Siria: smentita l'apertura degli USA verso Bashar al Assad


Polemiche, sul fronte siriano dopo le dichiarazioni, ieri, del segretario di Stato americano  Kerry sulla necessità di aprire un dialogo con Damasco “per cercare una soluzione politica alla guerra civile”. Ma in serata la portavoce del Dipartimento precisa: nessun cambiamento da parte degli Usa nei confronti di al Assad. Adriana Masotti:

Nulla è cambiato rispetto al rifiuto di Washington di negoziare con Bashar al Assad.

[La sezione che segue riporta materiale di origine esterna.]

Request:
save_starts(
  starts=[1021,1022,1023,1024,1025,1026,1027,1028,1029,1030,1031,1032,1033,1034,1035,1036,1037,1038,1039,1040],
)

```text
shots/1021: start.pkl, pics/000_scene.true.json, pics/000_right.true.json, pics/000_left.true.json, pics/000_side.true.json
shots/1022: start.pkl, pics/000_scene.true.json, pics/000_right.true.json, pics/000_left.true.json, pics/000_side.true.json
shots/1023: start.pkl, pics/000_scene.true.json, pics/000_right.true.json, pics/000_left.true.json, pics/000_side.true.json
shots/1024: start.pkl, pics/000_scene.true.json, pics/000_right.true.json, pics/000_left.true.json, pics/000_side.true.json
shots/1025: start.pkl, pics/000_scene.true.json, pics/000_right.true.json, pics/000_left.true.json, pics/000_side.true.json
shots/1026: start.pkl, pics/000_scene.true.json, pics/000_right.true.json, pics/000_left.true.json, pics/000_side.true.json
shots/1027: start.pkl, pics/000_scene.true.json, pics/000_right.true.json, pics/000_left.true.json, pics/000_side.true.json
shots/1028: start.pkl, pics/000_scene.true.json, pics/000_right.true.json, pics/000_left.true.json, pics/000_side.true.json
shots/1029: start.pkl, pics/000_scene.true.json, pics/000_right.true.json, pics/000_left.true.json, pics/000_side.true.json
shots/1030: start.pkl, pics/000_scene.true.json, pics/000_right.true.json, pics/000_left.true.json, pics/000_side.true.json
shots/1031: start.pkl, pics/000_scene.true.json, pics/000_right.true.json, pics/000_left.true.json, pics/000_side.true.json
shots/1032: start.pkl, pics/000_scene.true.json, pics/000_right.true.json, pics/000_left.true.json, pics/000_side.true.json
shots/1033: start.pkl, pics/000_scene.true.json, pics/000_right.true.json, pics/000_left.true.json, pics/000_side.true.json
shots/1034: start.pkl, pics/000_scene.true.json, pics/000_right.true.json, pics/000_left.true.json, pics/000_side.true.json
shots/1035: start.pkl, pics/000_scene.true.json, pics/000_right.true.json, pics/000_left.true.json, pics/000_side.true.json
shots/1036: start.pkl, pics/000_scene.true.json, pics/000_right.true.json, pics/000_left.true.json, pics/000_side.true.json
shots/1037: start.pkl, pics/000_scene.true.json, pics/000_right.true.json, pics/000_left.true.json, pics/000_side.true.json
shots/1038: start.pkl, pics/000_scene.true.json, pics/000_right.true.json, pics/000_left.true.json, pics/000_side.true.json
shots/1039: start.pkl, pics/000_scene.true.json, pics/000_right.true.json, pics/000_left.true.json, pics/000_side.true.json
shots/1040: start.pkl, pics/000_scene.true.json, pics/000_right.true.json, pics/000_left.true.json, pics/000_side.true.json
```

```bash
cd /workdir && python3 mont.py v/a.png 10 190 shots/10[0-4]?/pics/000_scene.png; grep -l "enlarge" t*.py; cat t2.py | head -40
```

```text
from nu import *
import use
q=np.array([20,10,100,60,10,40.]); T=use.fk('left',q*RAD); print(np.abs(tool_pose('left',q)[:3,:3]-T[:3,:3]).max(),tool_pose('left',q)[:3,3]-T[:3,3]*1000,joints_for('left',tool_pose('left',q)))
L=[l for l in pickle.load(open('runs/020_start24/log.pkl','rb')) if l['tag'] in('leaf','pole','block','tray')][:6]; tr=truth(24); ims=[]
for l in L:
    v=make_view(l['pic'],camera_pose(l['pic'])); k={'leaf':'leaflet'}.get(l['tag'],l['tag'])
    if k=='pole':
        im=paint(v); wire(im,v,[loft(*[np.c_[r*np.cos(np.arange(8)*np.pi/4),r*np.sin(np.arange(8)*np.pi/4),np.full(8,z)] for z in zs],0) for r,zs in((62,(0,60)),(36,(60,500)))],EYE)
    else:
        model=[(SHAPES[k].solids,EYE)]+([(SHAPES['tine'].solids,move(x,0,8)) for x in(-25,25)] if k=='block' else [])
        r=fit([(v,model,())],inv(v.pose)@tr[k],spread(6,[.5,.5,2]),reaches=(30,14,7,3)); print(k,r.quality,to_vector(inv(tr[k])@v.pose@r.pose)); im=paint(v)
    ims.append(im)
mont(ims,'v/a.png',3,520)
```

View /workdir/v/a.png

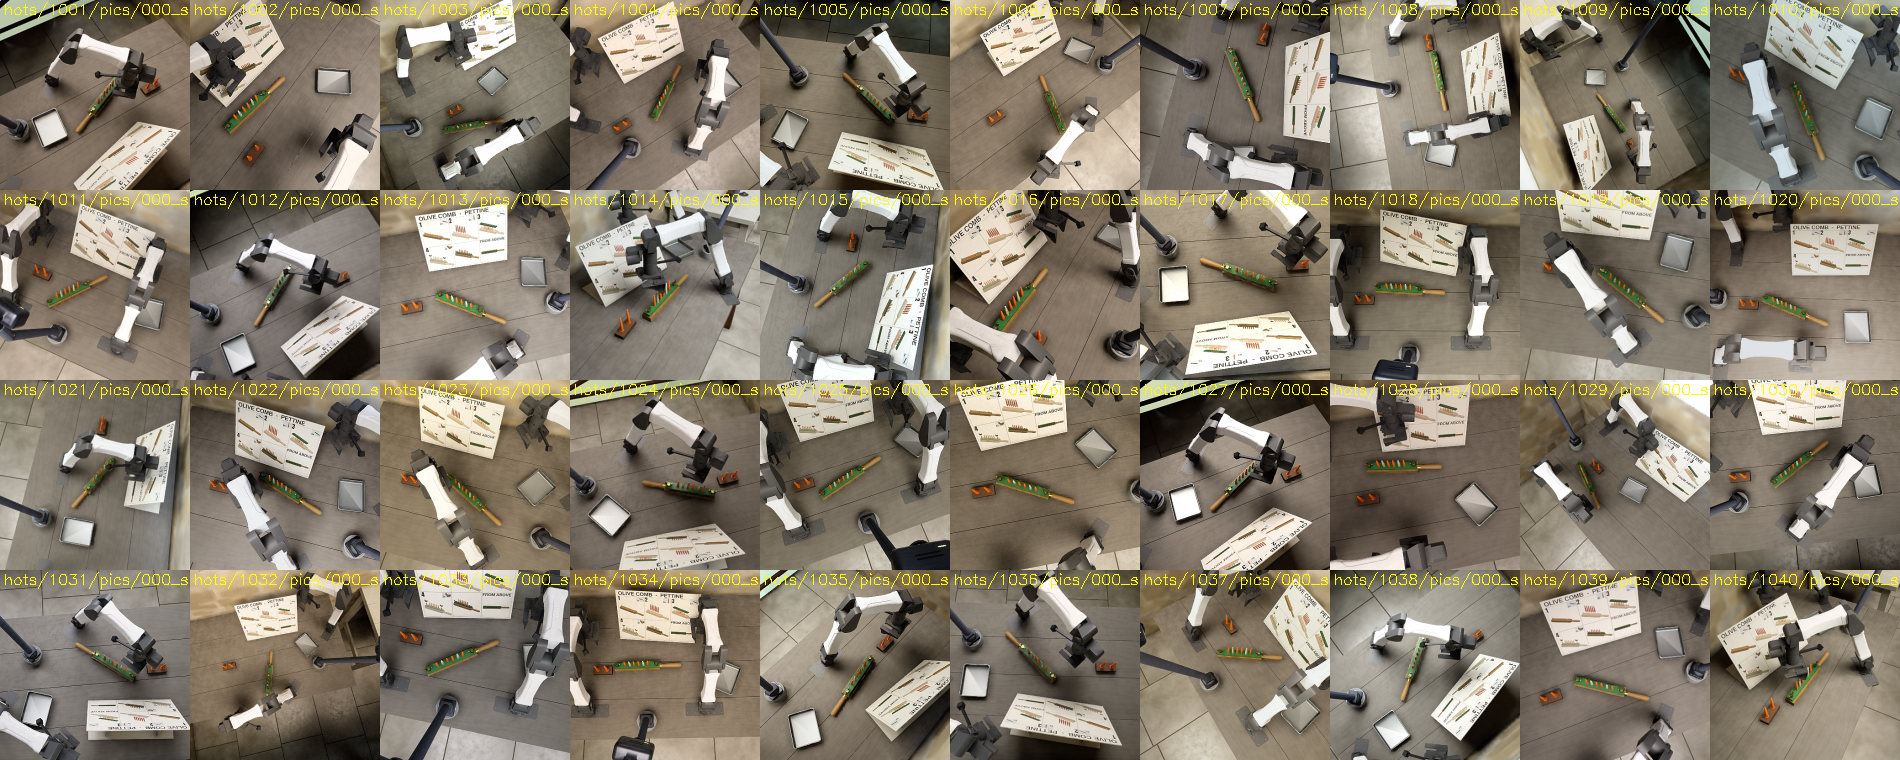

A precisarlo, dopo le dichiarazioni rilasciate ieri dal segretario di stato americano John Kerry, è la portavoce del Dipartimento di Stato, Jen Psaki, che parla di "confusione". In un’intervista con la ‘Cbs’, il capo della diplomazia Usa aveva evocato la necessità di “negoziare” con il presidente siriano, anche di fronte all’offensiva del sedicente Stato Islamico. Washington, ha chiarito Psaki, ha sempre puntato alla presenza di rappresentanti di entrambe le parti - governo ed opposizione - in una transizione politica, ma non ha mai ritenuto che si dovesse intendere lo stesso Assad. La portavoce ha sottolineato che il presidente siriano "ha ucciso decine di  migliaia di persone tra la sua stessa gente e non ha il diritto di svolgere un ruolo nel futuro del suo paese". Turchia e Francia avevano subito respinto l’ipotesi ventilata da Kerry. Frenata anche da parte dell’Ue: secondo l' Alto rappresentante della politica estera Mogherini, occorre coinvolgere tutte le parti e quindi "rappresentanti del regime", ma non il presidente che, "come conseguenza delle sue azioni", dice "non puo' essere un partner nella lotta contro l'Isis". Lo stesso al Assad, scettico, aveva osservato : "Stiamo sentendo delle dichiarazioni, ma dobbiamo aspettare le azioni, e poi decideremo".  Se, dunque, non è possibile parlare di cambiamento, come leggere le parole di Kerry? Al microfono di Giada Aquilino, Dario Fabbri, consigliere redazionale della rivista di geopolitica ‘Limes’:

R. – Come una presa di coscienza del fatto che, dopo aver sostenuto almeno nelle primissime fasi della rivoluzione siriana, quindi tra il 2011 e il 2012, l’opposizione in maniera massiccia, poi a Washington ci si è resi conto che dall’opposizione poteva nascere per così dire un male ben maggiore rispetto al sanguinario regime di Damasco, oltre a una formazione come quella dello Stato Islamico, che era già nata ampiamente, con il conseguente caos nel Paese. Quindi, è chiaro che le priorità rispetto al 2011 e al 2012 sono nettamente cambiate.